Friday Letters | Edition 154

June 2, 2023
studio view - Discernment -  Jennifer Davey  2023
studio view - Discernment - Jennifer Davey 2023

Hello,

How are each of you?

Discernment: the ability to judge well

Discernment: (Christian context) perception in the absence of judgment with a view to obtaining spiritual guidance and understanding.

 

I completed the above painting during the month of May. In April, the gallery owner in Seattle requested the original painting, Discernment, for an exhibition she was planning at the beginning of June. Discernment is a painting I created in 2015. It currently is in storage in Colorado. During our April conversation, I was optimistic that I could retrieve this painting. However, as I investigated logistics, it became quickly clear that a flight home and a rental truck back to Washington was going to be cost and time prohibitive.

 

Sitting on the couch discussing the options, Patrick sparked the idea of a replica. The idea felt alive, as if it had landed in the room, waiting to be born. I could channel my best Clyfford Still, and re-create this painting.

 

Still's foundation for this practice of creating replicas from his paintings was based on his understanding that the original version of the painting first exists in one's mind. The physical creation is just an extension of this picture or idea in one's mind, and therefore can be created and re-fined multiple times. In 2015-16, The Clyfford Still Museum put on an exhibition Repeat ReCreate exploring this practice. I was blown away. It transformed everything I understood about the Abstract Expressionist movement. No longer was it just a movement centered around action painting, created in the moment as the artist stood in front of or over the canvas. Clyfford Still was working methodically, preparing and seeing the completion of his paintings before he even stood in front of his vast canvases. A replica, in the context of Still, is a painting with the same palette, structure and composition, that also holds slight variations, while remaining true to the original idea of the first painting.

 

I was up for the challenge. Choosing to invest time in the studio rather than time on the road felt like the more inspiring choice.  I began to search for a large panel or canvas and get to work. Through a few phone calls, Seattle offered some promising options, but I was shocked to learn that the art store just minutes from our home, built custom stretcher bars. After multiple conversations with the young man who built them, I put my faith in this option. The time table was two-weeks, but there was a possibility it could be completed earlier. It seemed almost unbelievable that this option was in front of me, so I said yes, build it.

 

One week later I received a call that it was finished. I went to pick it up with mild trepidation. Could this really all have worked so well? I was elated at the results. Leaning against the table along the far wall stood a beautifully stretched canvas. I put it in the car and raced home to put the the painting in my mind's eye down on this incredible surface.

 

I got to work straight away, building the painting in a systematic way. As I worked, copies of the original hung alongside for reference. I measured, I planned, and I meditated.
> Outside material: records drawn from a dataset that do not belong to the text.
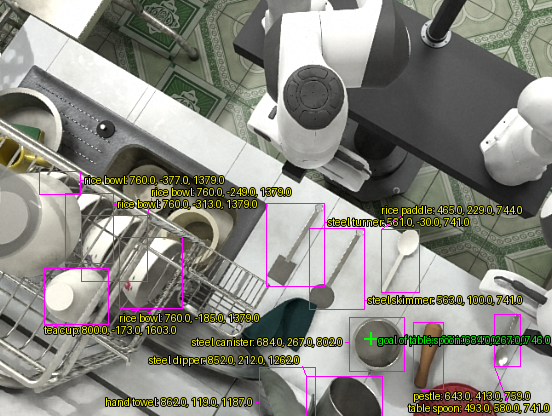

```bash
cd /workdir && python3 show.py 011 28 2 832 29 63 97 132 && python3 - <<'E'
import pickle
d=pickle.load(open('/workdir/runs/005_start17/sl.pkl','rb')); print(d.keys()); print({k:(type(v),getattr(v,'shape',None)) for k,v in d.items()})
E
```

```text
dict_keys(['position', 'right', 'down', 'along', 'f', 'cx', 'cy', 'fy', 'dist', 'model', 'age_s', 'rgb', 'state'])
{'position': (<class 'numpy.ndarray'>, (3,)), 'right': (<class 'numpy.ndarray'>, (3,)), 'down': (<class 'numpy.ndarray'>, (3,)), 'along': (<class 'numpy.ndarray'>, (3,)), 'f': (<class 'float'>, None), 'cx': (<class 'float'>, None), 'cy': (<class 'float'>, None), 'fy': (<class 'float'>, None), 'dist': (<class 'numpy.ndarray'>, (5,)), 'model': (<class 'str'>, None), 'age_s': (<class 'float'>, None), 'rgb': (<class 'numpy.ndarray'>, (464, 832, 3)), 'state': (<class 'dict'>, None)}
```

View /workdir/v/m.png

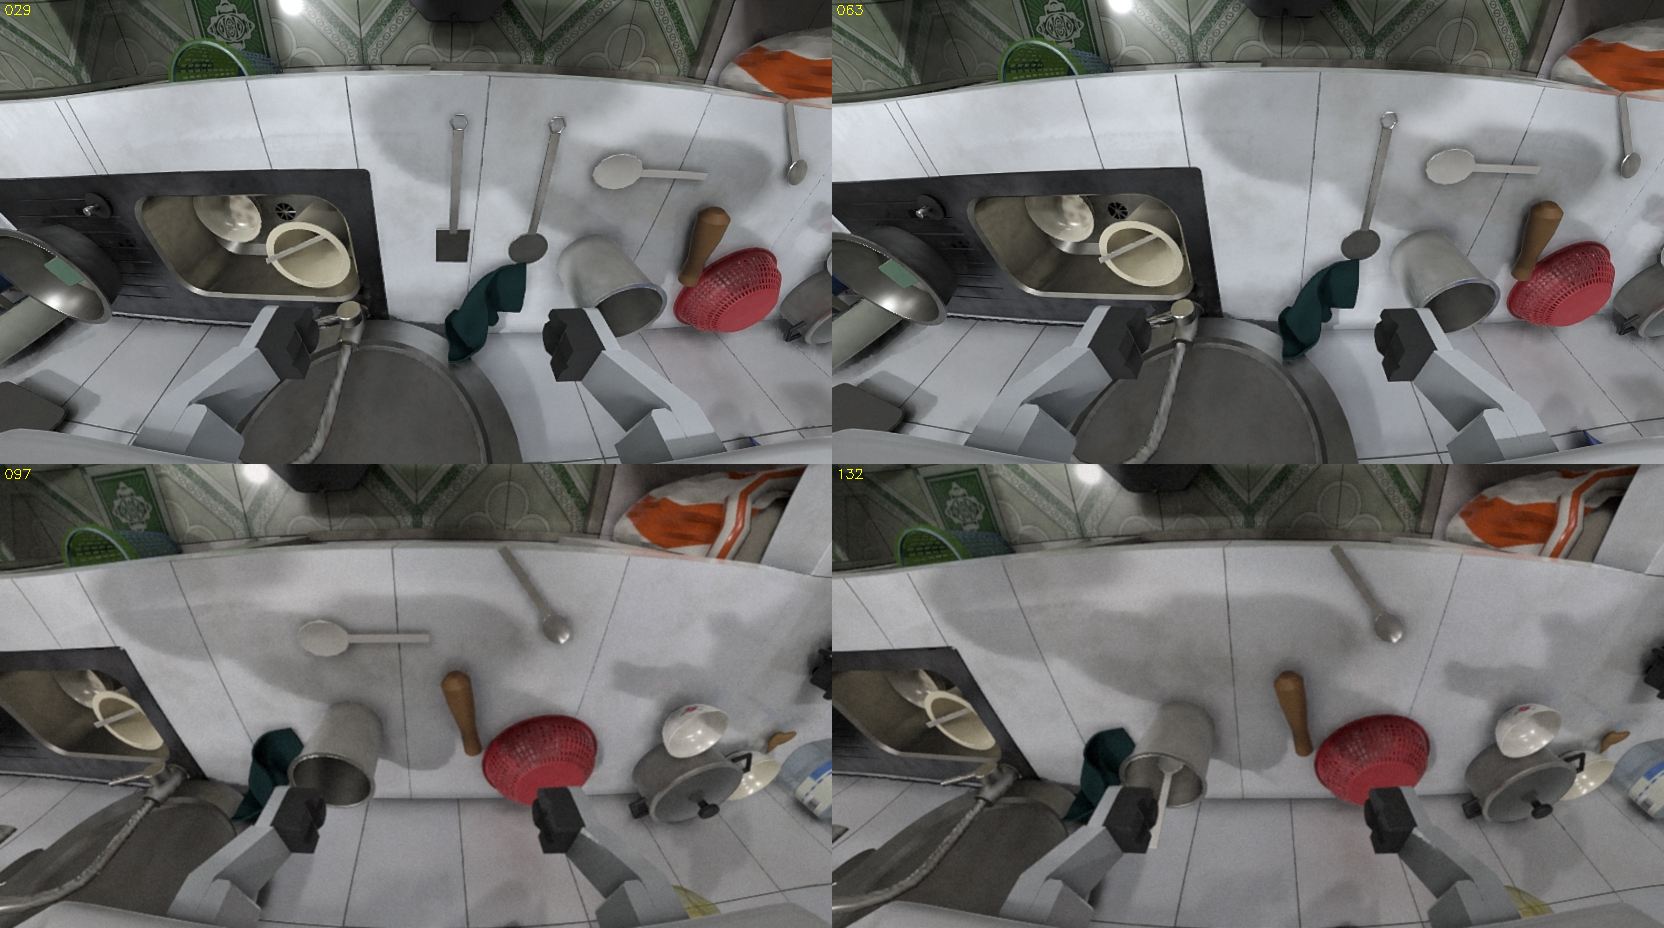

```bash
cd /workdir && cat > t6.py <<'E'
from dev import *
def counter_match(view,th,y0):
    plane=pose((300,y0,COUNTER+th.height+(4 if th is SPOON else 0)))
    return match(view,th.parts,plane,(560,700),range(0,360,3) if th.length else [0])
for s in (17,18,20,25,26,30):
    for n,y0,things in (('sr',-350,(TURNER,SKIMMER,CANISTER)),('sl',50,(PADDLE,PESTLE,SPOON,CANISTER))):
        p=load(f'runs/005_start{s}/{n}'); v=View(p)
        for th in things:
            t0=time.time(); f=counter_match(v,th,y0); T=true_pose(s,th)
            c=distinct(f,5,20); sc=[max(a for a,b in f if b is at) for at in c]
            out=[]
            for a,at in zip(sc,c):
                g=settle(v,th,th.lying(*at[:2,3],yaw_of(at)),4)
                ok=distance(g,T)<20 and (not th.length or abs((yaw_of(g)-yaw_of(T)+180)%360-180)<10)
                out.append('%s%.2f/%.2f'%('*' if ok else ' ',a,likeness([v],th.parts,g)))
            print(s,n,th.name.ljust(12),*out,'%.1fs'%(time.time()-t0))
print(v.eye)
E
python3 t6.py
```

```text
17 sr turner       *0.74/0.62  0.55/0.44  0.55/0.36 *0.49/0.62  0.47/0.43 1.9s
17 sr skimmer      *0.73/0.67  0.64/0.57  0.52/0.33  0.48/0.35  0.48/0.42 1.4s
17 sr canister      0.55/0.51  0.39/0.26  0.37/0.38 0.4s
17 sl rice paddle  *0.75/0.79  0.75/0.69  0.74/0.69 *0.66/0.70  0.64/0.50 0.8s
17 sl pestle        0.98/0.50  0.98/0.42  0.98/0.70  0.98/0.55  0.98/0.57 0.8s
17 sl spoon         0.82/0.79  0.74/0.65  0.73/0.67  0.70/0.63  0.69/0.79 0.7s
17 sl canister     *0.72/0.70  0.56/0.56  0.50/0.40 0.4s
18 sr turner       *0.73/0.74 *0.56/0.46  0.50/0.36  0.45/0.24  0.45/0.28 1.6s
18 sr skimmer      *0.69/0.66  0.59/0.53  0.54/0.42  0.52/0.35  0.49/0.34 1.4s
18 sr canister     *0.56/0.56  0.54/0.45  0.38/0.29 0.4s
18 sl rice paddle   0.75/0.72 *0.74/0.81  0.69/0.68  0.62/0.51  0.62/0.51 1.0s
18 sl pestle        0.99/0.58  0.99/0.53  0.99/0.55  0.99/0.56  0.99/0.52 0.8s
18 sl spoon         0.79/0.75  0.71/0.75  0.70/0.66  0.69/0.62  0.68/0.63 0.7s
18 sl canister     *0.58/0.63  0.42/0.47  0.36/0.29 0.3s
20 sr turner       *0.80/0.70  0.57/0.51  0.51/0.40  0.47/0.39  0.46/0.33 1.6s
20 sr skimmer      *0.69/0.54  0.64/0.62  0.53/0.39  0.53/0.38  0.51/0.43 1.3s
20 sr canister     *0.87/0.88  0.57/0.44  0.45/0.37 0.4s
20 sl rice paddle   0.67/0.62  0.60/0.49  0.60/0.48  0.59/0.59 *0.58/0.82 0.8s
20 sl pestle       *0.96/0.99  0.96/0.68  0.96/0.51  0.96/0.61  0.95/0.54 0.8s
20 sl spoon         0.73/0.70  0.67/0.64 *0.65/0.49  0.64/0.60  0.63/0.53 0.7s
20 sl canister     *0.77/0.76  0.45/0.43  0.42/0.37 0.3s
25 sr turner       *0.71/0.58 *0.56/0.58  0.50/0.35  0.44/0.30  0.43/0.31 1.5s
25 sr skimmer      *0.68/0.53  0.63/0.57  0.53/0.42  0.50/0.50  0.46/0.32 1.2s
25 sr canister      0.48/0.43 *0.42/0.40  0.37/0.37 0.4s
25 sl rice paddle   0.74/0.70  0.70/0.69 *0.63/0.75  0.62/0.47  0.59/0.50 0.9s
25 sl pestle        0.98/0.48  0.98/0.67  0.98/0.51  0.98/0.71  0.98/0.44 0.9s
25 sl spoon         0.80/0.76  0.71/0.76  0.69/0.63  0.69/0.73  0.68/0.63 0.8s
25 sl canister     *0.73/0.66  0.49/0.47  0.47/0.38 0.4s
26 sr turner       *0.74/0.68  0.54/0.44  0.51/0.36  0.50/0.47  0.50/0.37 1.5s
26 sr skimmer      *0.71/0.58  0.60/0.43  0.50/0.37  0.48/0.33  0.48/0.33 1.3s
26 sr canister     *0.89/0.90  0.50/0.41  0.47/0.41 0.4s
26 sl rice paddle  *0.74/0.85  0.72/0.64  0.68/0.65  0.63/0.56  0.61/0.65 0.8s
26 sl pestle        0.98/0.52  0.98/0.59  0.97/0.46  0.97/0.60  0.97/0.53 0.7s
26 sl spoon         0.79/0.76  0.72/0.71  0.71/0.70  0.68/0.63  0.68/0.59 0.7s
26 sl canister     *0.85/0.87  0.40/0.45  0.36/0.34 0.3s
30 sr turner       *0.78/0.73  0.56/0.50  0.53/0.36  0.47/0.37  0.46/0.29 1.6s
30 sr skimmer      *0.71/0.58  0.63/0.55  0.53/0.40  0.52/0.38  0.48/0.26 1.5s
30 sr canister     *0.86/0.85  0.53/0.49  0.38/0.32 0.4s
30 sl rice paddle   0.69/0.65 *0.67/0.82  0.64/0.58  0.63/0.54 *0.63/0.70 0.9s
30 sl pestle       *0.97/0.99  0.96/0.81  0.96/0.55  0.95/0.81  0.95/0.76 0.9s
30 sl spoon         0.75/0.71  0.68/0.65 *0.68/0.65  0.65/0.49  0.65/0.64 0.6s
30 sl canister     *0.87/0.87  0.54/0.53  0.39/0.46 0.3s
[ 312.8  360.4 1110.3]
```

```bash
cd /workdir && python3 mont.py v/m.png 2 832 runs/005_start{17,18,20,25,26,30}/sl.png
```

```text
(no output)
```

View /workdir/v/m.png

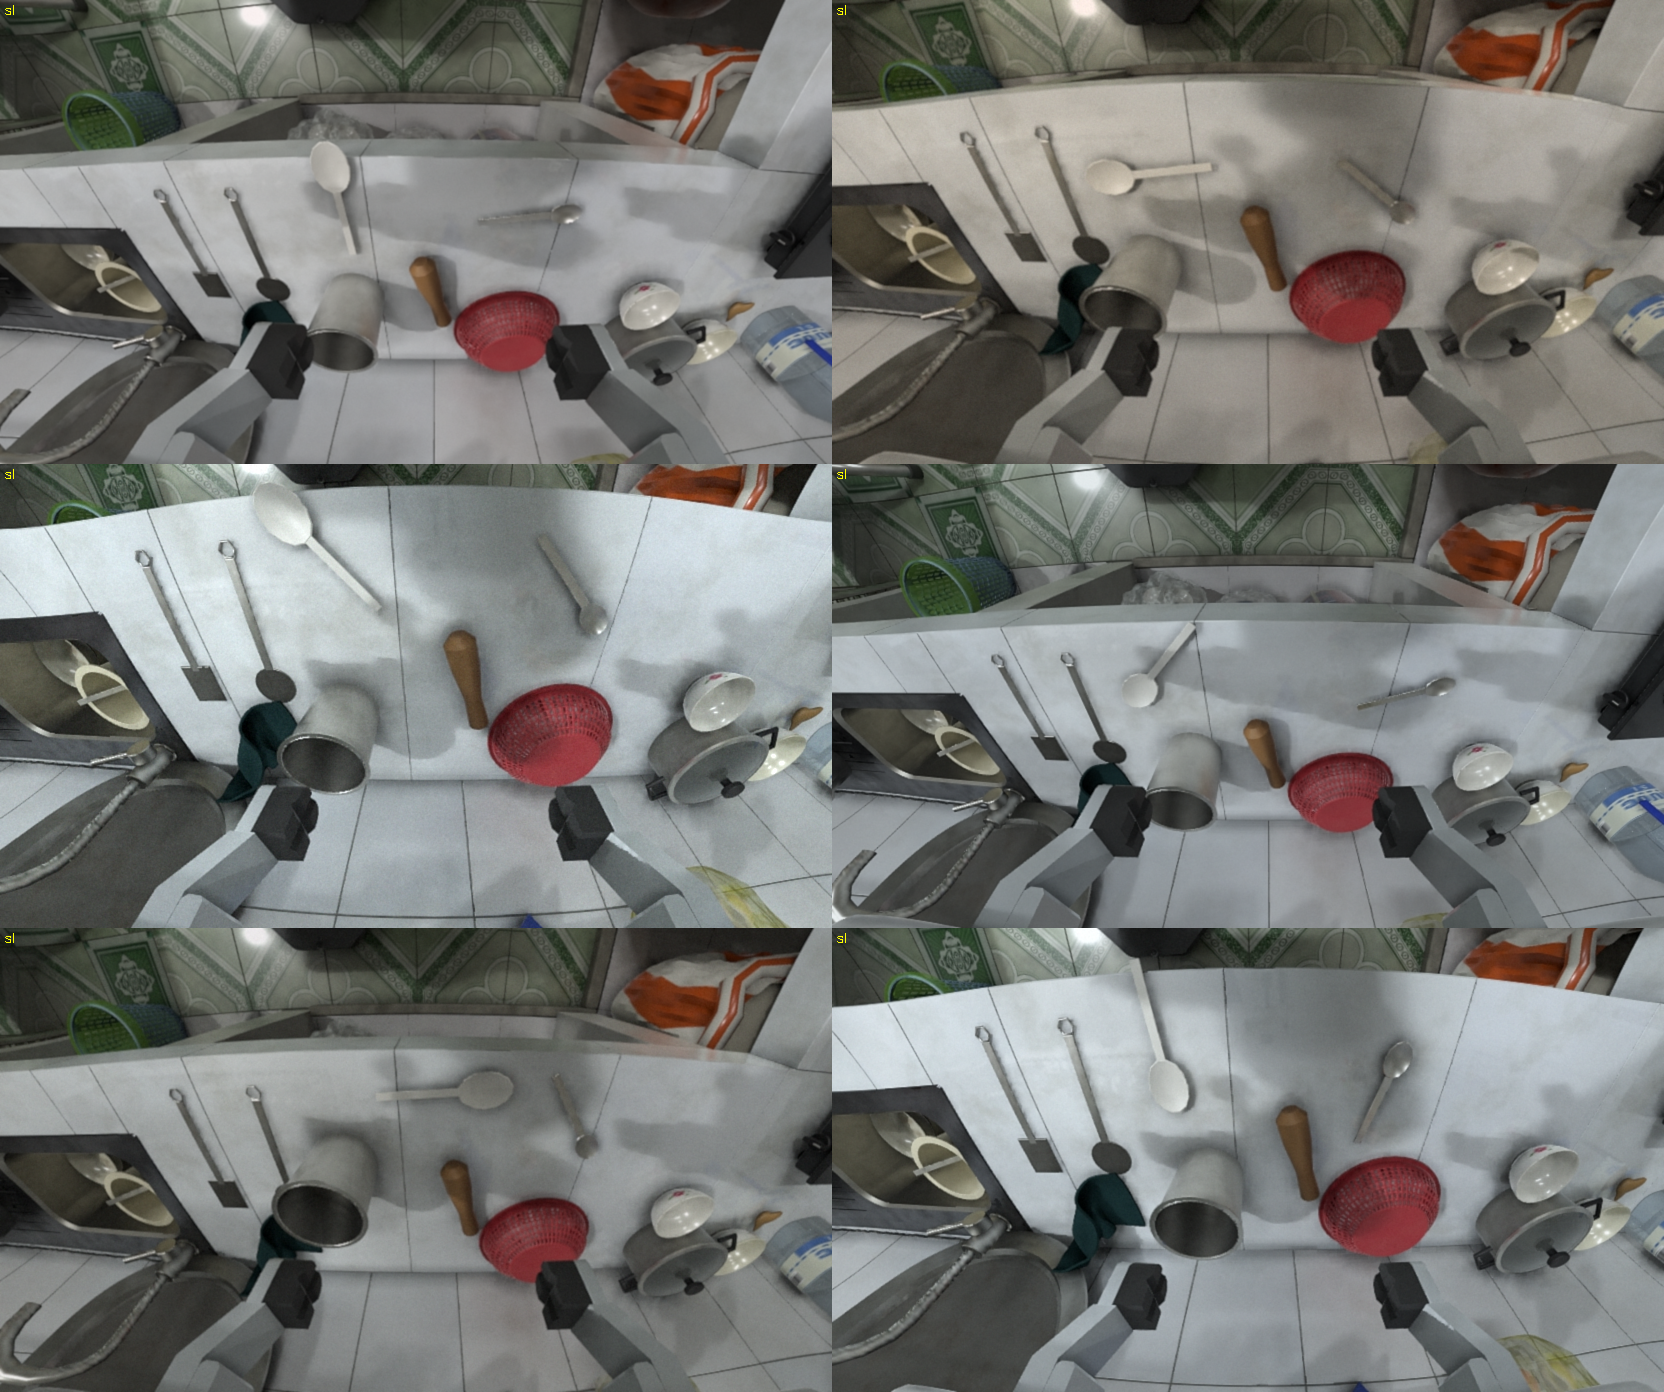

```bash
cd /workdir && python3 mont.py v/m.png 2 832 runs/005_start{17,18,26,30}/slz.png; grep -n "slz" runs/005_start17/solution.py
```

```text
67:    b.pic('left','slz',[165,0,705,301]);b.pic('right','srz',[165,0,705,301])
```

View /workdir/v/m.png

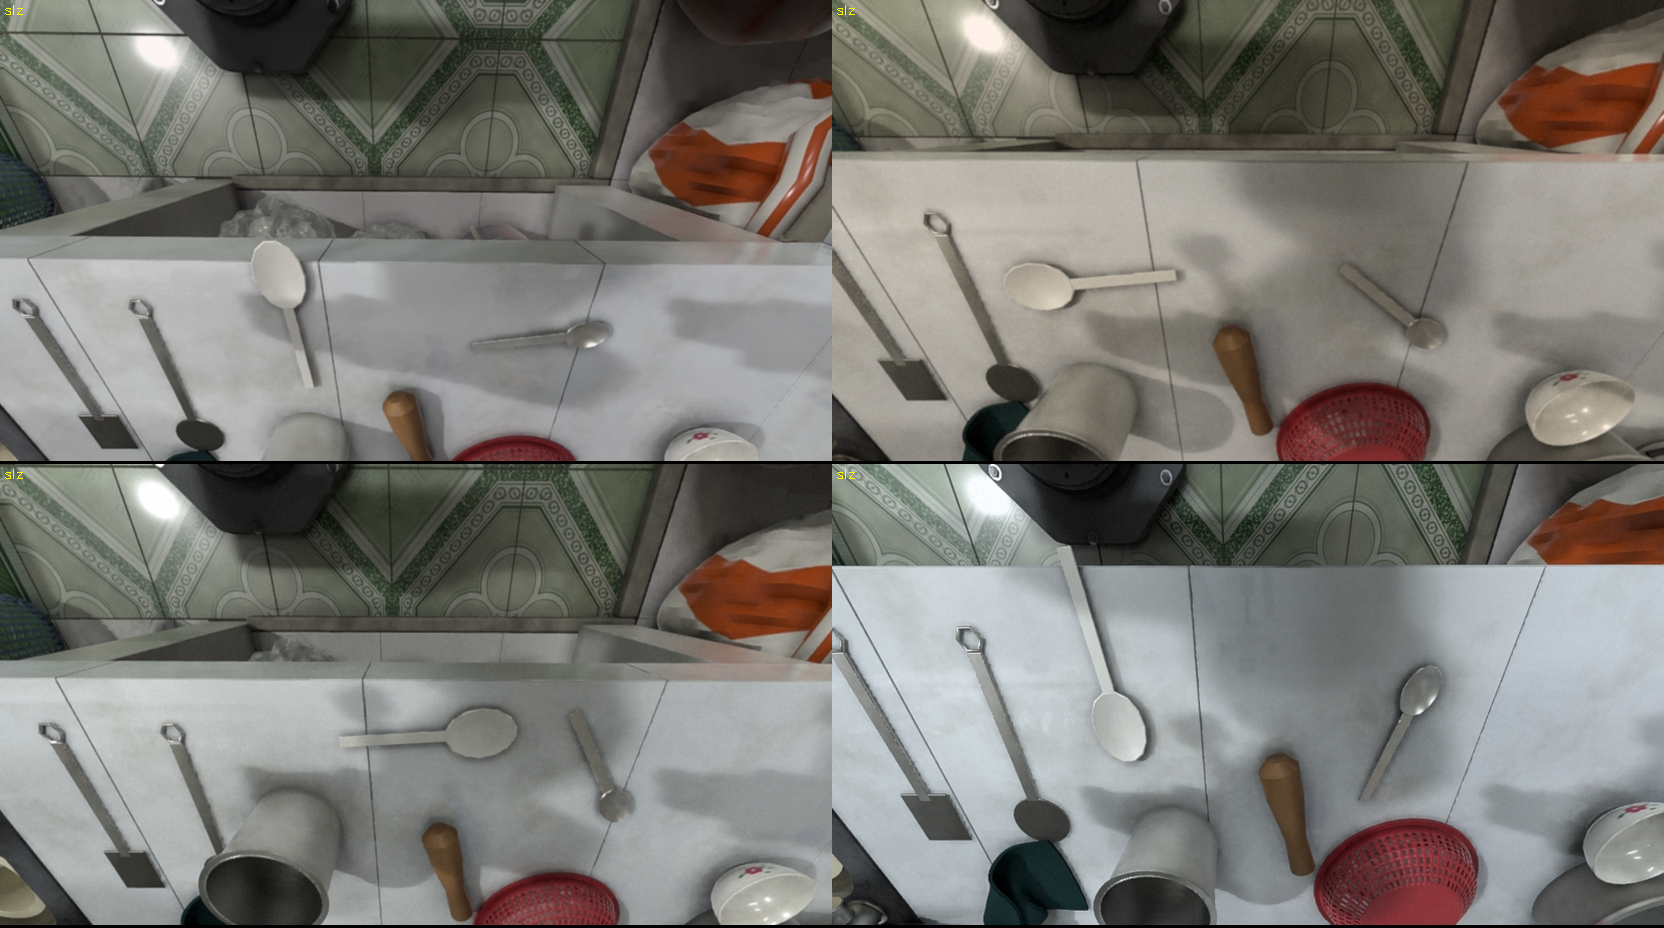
The challenge with a replica is to bring the life of the painting along with the form. As I worked, more clarity came. Studying the colors, shapes and forms so closely in the process of re-creating them brought up questions as to how abstraction worked. How is it that colors, forms and shapes can come together to unlock a feeling or emotion in the viewer? How did Still actually work in his studio? The process of creating this painting has lead to inspiration and has opened up a path of exploration that is exciting and fresh. It has given me so much more than what retrieving the original painting from Colorado ever could have.